В Ставрополе не встречали немцев с цветами и хлебом-солью, как это было несколько дней спустя в Пятигорске и Кисловодске, но в час их вступления, несомненно, весь город облегченно вздохнул полной грудью.

Причины этого вздоха были различны. Убежденные враги большевизма видели в победе немцев разгром своего исконного врага; бывшие собственники — надежду на хотя бы частичное возвращение их имущества, главным образом, отобранных домов; репрессированные и жившие по фиктивным документам (а таких немало) — освобождение от вечного страха перед вездесущим НКВД; голодные — возможность насытиться; знавшие больше других радовались провалу намеченного большевиками «прощального часа» — разгрома города и, наконец, все вместе тому, что страшный для обывателя момент перехода из рук в руки прошел почти безболезненно, без артиллерийского обстрела, уличных боев, больших пожаров и т.д.
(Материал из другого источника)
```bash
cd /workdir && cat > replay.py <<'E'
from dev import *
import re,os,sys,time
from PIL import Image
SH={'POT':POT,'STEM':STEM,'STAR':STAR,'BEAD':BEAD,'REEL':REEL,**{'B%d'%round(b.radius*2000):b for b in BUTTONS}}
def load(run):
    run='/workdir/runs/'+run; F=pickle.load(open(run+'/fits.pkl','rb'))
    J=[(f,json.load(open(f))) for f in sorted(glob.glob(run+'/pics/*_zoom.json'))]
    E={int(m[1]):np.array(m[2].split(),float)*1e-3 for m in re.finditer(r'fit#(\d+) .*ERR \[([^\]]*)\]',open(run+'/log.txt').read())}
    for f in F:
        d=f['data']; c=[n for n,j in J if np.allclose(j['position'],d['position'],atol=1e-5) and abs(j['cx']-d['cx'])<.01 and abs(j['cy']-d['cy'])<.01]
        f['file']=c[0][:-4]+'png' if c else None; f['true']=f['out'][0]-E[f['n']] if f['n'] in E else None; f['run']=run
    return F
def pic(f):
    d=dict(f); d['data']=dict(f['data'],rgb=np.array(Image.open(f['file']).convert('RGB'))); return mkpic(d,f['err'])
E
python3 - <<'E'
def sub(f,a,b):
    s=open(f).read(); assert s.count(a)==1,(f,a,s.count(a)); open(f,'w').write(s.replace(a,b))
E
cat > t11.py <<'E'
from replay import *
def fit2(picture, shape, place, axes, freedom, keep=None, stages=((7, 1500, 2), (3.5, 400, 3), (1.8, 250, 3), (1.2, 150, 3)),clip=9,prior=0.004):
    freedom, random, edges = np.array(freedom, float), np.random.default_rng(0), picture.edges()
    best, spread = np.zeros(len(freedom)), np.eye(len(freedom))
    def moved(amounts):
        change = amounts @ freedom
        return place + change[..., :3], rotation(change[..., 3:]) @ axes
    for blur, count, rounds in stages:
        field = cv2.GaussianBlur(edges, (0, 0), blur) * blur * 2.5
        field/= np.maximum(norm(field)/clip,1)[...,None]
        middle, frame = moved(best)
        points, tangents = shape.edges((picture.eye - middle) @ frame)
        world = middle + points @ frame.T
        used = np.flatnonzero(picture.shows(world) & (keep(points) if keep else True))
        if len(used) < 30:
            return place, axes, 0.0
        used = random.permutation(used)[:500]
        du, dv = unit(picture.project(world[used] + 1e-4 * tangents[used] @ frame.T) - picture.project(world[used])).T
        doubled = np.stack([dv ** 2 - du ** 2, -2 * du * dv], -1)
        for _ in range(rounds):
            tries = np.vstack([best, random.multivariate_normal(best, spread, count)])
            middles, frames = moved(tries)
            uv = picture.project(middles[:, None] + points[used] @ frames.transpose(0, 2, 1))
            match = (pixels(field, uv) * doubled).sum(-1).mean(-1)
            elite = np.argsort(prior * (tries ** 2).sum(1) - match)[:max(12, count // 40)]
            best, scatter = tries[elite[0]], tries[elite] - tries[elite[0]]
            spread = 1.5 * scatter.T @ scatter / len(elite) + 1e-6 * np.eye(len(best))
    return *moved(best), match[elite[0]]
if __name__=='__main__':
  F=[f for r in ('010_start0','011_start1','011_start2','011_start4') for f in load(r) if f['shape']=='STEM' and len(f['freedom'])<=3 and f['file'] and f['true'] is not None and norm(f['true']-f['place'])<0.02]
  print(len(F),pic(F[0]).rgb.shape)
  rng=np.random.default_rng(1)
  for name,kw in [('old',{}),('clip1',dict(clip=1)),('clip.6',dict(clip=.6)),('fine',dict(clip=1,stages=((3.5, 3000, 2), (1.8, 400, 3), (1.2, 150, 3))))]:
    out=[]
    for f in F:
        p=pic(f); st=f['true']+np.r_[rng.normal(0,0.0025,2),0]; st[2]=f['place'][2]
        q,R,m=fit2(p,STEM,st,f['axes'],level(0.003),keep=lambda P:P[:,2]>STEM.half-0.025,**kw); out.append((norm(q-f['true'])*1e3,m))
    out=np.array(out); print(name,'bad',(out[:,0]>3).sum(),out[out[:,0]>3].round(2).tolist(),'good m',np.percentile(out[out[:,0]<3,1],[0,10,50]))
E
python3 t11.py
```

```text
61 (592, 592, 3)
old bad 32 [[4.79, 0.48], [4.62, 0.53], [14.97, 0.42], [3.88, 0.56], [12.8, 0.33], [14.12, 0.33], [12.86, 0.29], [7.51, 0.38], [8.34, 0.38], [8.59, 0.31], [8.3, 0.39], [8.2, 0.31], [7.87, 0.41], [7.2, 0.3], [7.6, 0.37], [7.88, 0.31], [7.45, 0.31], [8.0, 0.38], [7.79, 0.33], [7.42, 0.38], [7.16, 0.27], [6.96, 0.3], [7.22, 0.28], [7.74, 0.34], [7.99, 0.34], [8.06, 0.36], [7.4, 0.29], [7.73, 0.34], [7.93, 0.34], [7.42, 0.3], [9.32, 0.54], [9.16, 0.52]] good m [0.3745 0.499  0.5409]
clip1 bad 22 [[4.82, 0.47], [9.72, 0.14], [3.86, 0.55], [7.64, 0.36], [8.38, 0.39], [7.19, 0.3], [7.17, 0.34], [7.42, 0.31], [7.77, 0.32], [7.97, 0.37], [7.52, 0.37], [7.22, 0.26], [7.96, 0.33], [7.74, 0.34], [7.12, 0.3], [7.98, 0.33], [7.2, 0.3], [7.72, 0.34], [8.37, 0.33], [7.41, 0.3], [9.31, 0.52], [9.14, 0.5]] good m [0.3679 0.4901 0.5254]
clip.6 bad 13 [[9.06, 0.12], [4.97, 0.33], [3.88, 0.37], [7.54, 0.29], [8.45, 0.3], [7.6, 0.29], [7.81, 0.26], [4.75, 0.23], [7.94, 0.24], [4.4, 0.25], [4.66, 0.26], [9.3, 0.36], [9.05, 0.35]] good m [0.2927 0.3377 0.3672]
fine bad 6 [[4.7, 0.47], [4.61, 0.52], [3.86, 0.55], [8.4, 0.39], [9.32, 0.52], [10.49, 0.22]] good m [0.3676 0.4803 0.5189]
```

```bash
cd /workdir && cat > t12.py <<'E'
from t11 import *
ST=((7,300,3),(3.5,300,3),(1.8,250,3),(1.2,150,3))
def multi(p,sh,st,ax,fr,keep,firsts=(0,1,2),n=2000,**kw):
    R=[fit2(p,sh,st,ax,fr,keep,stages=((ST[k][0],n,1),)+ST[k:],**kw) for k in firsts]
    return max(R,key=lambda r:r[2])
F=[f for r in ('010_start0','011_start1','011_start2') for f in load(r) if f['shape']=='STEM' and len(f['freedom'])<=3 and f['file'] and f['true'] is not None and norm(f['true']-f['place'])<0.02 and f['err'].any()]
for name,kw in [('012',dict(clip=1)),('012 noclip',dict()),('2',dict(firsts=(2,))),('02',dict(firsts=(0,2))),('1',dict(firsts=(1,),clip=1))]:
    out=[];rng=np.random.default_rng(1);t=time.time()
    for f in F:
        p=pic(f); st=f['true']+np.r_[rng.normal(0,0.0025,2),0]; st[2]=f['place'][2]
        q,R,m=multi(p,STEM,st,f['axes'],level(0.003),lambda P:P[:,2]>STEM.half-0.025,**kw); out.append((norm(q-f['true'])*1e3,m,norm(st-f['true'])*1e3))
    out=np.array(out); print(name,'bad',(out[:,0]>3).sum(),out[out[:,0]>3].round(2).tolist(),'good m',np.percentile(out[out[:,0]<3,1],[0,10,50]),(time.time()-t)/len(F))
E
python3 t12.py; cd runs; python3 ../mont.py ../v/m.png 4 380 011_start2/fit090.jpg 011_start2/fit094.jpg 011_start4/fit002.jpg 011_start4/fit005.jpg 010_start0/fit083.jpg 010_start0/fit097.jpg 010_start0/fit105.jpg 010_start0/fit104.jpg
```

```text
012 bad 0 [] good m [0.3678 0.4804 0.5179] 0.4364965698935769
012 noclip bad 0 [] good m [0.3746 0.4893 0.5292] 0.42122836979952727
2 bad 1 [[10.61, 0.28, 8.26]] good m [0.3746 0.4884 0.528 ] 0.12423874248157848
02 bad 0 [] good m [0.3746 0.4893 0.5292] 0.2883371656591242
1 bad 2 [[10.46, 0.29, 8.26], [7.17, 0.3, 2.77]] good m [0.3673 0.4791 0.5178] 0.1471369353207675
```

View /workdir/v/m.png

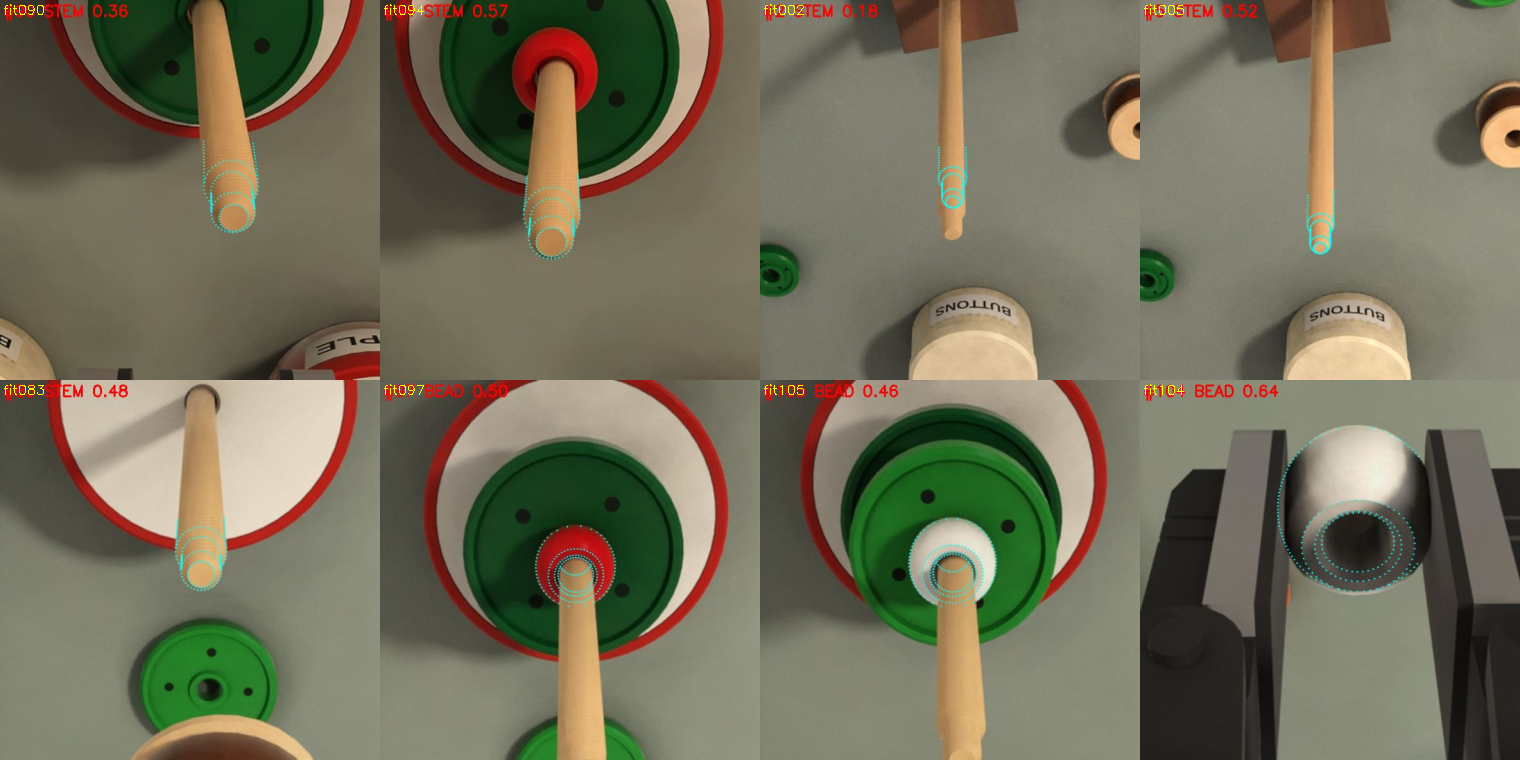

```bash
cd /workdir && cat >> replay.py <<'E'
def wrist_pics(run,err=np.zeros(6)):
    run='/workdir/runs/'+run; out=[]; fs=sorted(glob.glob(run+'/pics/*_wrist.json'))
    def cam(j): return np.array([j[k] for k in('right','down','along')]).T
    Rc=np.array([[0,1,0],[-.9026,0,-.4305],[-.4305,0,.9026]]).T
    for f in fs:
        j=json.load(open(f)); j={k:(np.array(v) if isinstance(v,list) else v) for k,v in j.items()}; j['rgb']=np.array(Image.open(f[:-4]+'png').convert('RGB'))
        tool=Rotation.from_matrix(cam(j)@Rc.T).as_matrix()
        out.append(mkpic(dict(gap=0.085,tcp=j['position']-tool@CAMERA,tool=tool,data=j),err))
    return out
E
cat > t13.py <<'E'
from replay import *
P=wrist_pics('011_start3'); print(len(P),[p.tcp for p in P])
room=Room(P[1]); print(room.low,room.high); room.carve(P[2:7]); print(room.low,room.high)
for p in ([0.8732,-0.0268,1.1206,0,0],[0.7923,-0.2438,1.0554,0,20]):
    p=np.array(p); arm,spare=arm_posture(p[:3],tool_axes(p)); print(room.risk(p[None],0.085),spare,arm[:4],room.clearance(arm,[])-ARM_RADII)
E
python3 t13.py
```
Ставрополь, как и большинство городов Сев. Кавказа, перешел к новым хозяевам почти неповрежденным. Бомбардировкой с воздуха были разрушены лишь жел. дор. склады и несколько случайно попавших под удар домов в городе. Все лучшие здания уцелели. Комсомольцы, на которых был возложен разгром оставляемого города, разбежались при разрывах первых бомб, а частично попрятались с целью остаться. Чекисты попытались взорвать свое гнездо, но второпях оборвали ведущие к заложенным минам электропровода и ограничились поджогом архивов. Последние заключенные были полностью истреблены гранатами, брошенными в камеры через окна убегающими чекистами.

Бой за Ставрополь длился, считая от первой атаки с воздуха, не более двух часов и стоил немцам лишь около 10 раненых и убитых. Советских солдат легло также не много. Они бросили позиции до открытия огня немецкими танками. Больше всего пострадало мирное население — беженцы, скопившиеся на станции ж. д. Около 300 убитых и раненых были зарегистрированы в лазаретах. В это число попали далеко не все пострадавшие.

II. День первый

Немцы вступили в Ставрополь около 4-х часов дня и к 6-ти часам все главные силы наступавшей броневой дивизии уже втянулись в город. Серые и пятнистые чудовища стали рядами под старыми каштанами тенистого Воронцовского сада, переименованного в «парк культуры и отдыха». От невиданной огромной автокухни вкусно запахло поджаренным салом. Запыленные здоровяки-танкисты, сбросив фельдграу и рубахи, принялись за бритье и умывание.

По улицам носились трескучие мотоциклы квартирьеров, расставляя указатели-стрелки и подыскивая квартиры начальству.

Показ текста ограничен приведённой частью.